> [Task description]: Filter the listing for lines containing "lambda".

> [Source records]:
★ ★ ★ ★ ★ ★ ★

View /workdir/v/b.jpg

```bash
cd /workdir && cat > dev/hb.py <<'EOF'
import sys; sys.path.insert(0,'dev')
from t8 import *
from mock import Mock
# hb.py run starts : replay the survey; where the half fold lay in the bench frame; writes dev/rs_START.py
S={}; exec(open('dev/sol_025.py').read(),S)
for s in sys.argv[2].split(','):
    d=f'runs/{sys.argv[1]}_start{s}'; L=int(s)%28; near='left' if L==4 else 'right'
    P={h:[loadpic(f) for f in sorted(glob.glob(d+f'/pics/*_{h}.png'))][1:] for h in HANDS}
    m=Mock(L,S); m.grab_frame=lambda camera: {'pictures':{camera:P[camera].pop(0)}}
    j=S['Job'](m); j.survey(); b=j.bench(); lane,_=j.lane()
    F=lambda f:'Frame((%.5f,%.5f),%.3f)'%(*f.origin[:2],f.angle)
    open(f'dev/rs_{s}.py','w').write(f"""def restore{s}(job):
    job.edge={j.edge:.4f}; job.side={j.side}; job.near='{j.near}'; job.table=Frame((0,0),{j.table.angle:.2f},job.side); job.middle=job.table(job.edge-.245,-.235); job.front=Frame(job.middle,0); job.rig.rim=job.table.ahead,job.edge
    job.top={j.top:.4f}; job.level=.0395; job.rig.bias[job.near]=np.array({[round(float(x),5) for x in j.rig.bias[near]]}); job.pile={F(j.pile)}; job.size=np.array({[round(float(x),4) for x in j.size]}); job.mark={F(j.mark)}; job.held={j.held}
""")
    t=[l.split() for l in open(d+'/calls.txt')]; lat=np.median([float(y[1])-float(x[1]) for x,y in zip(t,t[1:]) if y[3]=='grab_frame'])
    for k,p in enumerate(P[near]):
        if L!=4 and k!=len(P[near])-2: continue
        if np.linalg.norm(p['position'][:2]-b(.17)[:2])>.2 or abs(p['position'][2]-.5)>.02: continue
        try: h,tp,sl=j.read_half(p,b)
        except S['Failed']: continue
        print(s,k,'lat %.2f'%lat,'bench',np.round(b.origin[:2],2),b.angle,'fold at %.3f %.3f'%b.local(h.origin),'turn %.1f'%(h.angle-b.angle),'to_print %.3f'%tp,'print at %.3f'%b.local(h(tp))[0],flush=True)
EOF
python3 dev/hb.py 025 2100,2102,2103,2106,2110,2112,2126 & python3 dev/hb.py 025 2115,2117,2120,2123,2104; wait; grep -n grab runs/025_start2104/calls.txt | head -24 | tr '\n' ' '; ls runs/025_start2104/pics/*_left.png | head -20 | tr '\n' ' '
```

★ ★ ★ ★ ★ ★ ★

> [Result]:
    m=Mock(L,S); m.grab_frame=lambda camera: {'pictures':{camera:P[camera].pop(0)}}
    F=lambda f:'Frame((%.5f,%.5f),%.3f)'%(*f.origin[:2],f.angle)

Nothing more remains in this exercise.